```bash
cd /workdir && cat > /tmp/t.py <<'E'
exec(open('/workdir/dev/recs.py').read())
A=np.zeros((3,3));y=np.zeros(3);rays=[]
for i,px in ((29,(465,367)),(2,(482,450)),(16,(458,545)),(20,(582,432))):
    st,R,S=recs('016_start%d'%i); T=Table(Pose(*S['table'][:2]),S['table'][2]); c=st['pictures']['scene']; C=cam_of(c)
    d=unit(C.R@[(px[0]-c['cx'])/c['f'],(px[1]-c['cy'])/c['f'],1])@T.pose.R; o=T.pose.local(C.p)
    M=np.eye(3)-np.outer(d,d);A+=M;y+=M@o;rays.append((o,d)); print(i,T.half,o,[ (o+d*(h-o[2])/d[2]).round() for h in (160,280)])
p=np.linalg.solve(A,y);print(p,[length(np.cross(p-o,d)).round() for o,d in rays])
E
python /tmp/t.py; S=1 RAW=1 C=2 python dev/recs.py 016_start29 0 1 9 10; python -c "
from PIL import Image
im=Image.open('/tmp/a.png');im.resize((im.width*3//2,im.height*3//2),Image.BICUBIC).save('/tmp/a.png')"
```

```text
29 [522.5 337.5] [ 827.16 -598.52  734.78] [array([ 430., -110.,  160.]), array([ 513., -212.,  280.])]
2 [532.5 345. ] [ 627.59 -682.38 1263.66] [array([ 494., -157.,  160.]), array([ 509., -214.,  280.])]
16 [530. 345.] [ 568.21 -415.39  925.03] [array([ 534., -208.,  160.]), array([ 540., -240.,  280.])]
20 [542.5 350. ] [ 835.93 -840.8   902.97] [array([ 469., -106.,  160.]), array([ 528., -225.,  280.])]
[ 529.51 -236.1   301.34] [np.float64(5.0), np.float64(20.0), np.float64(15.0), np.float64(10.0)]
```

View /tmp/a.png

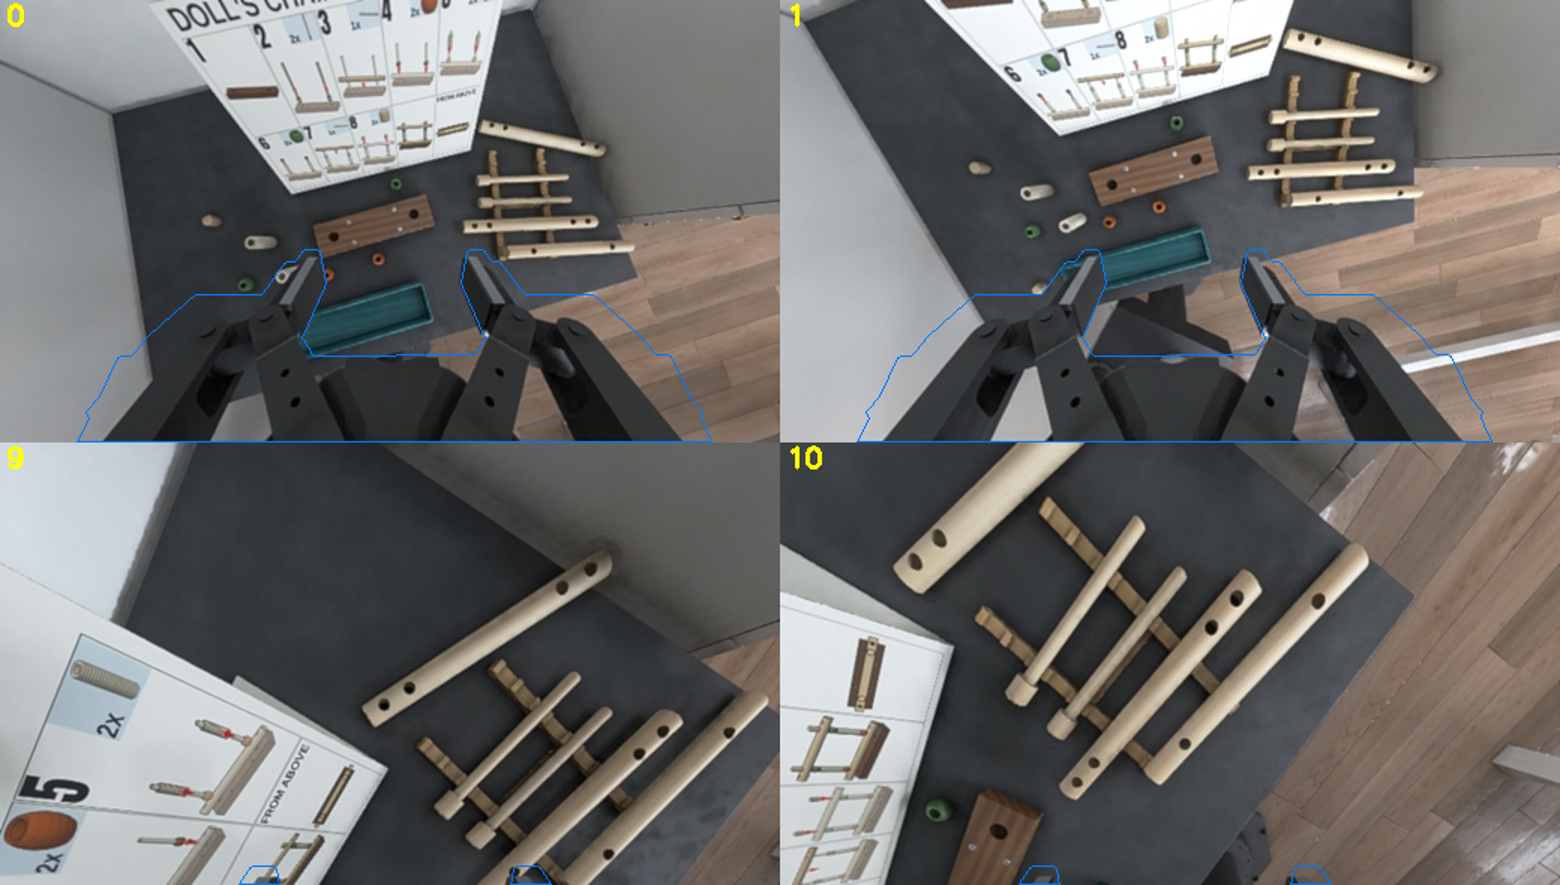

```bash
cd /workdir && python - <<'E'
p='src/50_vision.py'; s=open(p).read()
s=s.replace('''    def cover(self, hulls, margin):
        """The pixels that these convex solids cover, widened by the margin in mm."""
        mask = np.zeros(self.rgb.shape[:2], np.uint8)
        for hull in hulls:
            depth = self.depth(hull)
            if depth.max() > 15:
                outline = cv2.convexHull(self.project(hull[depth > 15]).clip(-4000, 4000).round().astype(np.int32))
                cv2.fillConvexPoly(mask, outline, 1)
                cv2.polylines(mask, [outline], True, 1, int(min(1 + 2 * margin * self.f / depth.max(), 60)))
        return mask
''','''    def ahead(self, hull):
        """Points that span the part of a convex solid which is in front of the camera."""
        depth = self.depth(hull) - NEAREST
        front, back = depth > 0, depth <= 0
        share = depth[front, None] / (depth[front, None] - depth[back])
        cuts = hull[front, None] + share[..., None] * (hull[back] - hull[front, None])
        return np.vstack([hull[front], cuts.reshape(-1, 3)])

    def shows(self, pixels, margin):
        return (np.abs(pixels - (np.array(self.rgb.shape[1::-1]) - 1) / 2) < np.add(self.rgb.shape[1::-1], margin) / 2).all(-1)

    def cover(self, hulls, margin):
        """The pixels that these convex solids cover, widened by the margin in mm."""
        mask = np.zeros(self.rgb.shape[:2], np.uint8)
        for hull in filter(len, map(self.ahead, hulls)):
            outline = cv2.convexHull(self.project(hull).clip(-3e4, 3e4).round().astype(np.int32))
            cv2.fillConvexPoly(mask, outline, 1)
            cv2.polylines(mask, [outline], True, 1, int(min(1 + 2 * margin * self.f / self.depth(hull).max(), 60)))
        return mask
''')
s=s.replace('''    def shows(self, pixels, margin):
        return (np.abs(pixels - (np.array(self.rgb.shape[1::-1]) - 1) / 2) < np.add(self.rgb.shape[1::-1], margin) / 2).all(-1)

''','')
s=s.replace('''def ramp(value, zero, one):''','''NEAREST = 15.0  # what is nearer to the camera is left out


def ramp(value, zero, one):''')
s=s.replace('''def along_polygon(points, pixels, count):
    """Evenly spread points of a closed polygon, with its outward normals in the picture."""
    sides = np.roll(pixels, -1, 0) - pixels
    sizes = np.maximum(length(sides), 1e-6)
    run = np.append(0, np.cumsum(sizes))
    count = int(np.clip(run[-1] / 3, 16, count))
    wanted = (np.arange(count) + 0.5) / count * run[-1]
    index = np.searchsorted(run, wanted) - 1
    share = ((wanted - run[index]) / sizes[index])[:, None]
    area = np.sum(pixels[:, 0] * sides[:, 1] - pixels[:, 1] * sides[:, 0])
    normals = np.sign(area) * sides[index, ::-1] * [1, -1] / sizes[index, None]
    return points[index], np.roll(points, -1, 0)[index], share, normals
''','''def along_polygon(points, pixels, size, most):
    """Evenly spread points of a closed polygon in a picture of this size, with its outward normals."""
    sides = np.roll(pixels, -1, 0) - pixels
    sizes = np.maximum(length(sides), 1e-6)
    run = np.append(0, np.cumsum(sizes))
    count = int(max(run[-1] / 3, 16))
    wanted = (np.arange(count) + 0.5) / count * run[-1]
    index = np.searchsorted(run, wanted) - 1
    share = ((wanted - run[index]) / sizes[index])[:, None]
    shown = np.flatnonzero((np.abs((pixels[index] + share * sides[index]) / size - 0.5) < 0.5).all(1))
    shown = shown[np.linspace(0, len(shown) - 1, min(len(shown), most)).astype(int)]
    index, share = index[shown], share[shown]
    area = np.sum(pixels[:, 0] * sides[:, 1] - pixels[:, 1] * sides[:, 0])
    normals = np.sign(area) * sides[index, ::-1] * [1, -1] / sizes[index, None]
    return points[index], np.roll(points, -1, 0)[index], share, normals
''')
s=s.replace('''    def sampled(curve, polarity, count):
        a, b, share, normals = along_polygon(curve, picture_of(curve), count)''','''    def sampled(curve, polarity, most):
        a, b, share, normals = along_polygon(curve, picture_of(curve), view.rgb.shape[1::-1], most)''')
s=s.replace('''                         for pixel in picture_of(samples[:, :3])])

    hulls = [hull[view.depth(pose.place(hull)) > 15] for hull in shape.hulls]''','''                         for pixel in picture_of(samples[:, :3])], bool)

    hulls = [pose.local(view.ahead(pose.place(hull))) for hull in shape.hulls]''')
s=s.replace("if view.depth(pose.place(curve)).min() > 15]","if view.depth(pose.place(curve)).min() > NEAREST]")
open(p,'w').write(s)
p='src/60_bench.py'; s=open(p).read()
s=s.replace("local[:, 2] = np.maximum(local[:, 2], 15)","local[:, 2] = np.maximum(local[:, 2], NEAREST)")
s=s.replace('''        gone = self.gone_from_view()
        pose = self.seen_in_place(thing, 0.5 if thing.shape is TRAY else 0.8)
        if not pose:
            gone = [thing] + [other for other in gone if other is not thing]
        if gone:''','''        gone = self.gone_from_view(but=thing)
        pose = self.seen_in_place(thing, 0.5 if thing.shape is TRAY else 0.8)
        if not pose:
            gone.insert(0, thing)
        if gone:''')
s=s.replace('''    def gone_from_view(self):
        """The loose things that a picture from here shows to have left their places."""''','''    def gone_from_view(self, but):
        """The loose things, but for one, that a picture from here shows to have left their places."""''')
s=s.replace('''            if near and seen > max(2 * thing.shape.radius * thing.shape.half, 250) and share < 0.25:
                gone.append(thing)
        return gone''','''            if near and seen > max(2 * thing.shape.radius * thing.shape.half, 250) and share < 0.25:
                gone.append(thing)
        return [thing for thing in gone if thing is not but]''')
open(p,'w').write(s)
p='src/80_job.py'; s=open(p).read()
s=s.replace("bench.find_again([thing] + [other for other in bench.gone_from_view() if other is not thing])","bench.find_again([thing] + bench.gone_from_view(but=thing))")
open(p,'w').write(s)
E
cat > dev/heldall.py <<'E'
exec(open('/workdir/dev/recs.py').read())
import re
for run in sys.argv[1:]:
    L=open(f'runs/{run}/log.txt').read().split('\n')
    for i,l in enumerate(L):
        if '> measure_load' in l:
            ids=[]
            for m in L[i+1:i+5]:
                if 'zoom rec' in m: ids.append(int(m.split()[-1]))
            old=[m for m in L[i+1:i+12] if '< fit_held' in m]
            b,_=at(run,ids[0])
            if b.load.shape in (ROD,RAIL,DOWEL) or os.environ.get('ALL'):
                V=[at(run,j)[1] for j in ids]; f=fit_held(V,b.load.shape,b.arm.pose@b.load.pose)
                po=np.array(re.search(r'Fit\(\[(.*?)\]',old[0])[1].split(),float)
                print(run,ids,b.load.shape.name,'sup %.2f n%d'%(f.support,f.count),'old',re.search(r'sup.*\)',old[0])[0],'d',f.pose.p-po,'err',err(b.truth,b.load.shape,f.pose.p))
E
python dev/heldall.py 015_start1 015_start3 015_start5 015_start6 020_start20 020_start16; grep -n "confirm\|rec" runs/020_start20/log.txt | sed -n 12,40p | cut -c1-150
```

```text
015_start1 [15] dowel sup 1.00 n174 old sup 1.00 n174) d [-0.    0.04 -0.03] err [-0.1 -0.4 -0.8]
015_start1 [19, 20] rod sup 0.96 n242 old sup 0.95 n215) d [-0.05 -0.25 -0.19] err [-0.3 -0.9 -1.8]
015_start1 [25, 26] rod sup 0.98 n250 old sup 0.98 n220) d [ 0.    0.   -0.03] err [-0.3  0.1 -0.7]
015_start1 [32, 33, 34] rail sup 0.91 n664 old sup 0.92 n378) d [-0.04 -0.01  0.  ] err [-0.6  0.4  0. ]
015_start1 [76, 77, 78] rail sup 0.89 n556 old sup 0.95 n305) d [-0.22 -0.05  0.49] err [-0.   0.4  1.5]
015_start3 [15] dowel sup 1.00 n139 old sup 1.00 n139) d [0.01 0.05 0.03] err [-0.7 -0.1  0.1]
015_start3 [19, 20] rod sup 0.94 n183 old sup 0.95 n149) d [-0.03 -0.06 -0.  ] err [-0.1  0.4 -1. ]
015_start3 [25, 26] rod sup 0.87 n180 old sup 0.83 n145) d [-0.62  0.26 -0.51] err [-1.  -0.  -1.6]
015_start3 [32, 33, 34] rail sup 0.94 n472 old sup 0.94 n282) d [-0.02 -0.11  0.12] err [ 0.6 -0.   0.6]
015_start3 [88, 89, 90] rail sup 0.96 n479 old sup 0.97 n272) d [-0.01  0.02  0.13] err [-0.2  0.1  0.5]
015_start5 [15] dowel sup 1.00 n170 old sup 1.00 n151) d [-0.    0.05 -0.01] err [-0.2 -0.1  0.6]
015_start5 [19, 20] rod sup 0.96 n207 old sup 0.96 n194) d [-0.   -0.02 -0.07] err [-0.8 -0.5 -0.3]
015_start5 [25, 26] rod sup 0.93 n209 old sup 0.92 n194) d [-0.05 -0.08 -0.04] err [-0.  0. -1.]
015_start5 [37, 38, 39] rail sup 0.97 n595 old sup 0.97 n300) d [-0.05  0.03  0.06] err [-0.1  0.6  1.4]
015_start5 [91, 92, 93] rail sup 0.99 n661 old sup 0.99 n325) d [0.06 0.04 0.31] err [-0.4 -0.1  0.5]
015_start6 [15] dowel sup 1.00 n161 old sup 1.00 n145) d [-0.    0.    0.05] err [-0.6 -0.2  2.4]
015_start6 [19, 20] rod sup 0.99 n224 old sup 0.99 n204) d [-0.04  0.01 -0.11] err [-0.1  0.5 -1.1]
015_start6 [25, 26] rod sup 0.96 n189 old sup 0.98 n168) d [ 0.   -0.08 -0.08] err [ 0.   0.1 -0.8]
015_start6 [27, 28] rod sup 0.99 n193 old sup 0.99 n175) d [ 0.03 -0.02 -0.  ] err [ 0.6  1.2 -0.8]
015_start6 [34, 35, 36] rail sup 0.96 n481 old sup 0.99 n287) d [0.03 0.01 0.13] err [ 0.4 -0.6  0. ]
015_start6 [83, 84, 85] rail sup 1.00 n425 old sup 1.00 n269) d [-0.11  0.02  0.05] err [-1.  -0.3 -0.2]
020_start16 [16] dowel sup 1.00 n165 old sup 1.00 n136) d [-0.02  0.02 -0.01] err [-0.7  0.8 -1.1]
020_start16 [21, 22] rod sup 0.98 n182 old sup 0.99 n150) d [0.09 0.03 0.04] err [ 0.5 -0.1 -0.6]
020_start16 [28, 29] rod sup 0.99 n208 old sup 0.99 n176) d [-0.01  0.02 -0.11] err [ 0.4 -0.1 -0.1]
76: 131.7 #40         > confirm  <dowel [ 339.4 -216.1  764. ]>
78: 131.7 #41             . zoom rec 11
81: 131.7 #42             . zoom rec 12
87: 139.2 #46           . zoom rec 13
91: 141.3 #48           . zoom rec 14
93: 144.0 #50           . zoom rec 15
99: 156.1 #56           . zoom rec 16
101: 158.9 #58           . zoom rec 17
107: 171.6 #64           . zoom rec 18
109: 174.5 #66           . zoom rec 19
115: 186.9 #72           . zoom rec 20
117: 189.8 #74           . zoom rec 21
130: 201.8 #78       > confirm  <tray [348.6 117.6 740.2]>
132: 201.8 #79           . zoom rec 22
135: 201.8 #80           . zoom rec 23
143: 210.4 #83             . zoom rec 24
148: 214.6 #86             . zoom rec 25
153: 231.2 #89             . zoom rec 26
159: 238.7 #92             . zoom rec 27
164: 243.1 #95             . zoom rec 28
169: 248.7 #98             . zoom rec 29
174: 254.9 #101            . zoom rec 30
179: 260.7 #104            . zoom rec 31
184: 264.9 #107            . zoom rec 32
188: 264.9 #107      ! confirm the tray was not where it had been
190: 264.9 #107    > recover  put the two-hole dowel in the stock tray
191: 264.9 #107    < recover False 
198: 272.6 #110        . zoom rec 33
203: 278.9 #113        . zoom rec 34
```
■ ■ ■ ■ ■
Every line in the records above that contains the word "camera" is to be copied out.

        """Points that span the part of a convex solid which is in front of the camera."""
s=s.replace('''def ramp(value, zero, one):''','''NEAREST = 15.0  # what is nearer to the camera is left out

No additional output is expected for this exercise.